Proferido em seguida o Juramento por todos os médicos presentes, o Ministro da Saúde, Manuel Pizarro, encerrou a cerimónia, realçando como, se o percurso académico é exigente, o exercício da profissão não será menos. “Estudo e trabalho não são toda a nossa vida mas, numa profissão tao exigente como a nossa, serão sempre uma parte muito significativa da nossa vida”, nomeadamente porque exige-se um empenho total para manter a atualização em face do avanço da medicina. “Os médicos são essenciais à evolução do SNS e da medicina”. Mais uma vez, nesta tarde, foi citado William Osler, desta vez com uma mensagem sobre a essencialidade de estudar e praticar: “Ver pacientes sem ler livros é como navegar sem cartas de marear; mas ler livros sem ver pacientes é a mesma coisa que não navegar de todo”, concluiu, desejando boa viagem aos colegas recém-chegados à profissão.

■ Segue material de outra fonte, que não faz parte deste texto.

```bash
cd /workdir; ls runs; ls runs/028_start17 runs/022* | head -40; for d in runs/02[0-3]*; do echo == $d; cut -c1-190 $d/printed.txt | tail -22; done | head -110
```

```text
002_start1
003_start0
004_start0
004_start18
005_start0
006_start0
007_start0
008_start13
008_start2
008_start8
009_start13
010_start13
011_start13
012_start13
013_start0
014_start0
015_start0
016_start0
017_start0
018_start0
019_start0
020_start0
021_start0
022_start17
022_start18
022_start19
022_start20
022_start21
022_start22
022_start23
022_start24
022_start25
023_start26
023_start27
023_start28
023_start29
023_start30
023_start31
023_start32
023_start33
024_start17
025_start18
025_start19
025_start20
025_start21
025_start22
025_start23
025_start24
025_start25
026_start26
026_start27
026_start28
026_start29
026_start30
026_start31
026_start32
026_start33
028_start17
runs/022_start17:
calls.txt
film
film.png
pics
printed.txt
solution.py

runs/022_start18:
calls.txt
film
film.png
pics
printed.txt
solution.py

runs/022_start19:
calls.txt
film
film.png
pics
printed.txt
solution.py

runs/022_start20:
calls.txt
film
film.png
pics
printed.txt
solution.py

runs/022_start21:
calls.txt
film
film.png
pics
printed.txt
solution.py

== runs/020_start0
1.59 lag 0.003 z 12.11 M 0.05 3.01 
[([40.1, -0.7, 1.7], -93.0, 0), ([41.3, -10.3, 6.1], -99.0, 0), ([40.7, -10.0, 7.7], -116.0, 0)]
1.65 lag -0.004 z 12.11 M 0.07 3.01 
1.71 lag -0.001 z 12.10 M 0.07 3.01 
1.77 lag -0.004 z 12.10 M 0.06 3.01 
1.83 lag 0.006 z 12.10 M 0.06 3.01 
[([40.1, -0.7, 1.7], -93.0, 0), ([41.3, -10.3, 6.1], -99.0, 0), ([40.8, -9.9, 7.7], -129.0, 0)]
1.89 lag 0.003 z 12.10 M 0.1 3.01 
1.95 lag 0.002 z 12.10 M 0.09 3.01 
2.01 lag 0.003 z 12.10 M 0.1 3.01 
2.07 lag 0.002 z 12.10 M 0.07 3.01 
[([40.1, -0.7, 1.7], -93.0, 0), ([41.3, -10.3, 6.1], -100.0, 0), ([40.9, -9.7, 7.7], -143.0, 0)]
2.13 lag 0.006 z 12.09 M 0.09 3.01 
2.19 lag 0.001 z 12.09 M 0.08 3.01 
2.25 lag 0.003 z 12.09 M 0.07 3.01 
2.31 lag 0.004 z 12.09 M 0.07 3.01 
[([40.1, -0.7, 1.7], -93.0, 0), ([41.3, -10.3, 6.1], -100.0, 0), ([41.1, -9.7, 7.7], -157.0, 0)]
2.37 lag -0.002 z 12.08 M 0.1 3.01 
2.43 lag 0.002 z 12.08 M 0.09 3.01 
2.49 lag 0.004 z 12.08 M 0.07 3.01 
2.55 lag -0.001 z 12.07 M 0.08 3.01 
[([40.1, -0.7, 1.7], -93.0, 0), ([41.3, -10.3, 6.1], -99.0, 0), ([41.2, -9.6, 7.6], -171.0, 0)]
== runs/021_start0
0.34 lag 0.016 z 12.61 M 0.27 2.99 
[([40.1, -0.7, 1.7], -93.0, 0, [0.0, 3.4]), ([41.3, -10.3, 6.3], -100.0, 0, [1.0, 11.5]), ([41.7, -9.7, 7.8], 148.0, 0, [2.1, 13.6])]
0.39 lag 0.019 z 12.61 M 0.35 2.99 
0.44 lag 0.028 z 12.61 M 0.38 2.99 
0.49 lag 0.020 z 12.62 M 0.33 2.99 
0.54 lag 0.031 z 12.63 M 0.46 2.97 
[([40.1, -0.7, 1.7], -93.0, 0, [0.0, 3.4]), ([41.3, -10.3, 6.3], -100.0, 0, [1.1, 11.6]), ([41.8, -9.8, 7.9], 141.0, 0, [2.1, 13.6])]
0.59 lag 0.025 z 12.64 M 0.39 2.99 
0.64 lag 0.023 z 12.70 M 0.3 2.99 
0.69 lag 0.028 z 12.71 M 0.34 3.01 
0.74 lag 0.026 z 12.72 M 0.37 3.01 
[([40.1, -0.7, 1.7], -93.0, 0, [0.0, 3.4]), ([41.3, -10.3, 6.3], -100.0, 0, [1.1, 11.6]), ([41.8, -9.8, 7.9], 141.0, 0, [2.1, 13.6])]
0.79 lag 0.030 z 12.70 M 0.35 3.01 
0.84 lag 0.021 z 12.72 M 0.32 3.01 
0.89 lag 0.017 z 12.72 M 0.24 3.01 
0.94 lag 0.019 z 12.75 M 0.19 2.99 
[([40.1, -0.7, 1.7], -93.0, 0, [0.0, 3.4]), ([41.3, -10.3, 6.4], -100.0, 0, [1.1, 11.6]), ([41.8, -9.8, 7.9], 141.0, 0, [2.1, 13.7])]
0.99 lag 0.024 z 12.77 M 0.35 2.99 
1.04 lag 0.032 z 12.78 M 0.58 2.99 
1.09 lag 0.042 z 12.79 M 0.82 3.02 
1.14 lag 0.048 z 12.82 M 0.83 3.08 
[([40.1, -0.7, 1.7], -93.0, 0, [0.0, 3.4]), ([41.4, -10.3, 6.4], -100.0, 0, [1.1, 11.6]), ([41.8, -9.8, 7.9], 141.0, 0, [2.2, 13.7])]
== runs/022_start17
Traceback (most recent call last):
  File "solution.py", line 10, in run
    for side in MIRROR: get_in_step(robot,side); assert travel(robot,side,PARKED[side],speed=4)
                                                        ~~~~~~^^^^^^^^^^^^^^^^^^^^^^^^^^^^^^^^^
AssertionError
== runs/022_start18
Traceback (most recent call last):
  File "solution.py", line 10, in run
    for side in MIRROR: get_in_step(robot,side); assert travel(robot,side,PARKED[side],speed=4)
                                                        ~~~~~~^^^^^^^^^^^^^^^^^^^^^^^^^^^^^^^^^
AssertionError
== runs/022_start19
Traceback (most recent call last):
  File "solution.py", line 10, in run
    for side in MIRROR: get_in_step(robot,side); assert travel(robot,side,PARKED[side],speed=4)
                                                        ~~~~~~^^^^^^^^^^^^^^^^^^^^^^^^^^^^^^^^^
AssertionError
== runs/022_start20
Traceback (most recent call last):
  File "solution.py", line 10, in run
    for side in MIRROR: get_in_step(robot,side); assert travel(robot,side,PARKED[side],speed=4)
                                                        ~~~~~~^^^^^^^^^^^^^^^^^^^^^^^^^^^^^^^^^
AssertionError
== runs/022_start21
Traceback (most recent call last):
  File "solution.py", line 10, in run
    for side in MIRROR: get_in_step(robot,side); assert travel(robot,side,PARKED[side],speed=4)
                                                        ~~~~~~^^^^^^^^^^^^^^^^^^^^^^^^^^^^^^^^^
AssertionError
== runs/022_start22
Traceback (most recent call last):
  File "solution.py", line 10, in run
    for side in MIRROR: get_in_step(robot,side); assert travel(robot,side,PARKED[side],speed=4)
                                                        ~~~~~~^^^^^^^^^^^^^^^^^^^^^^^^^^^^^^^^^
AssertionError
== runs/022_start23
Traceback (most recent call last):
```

Na cerimónia estiveram presentes muitos dirigentes da Ordem dos Médicos e outras individualidades, entre as quais, Mónica Fonseca, Vice-Presidente do Conselho Regional do Sul, Mário Lino Barata Raposo Reitor da UBI, Vítor Pereira Presidente da Câmara Municipal da Covilhã e João Pedro Silva, Presidente da Sub-Região da Guarda.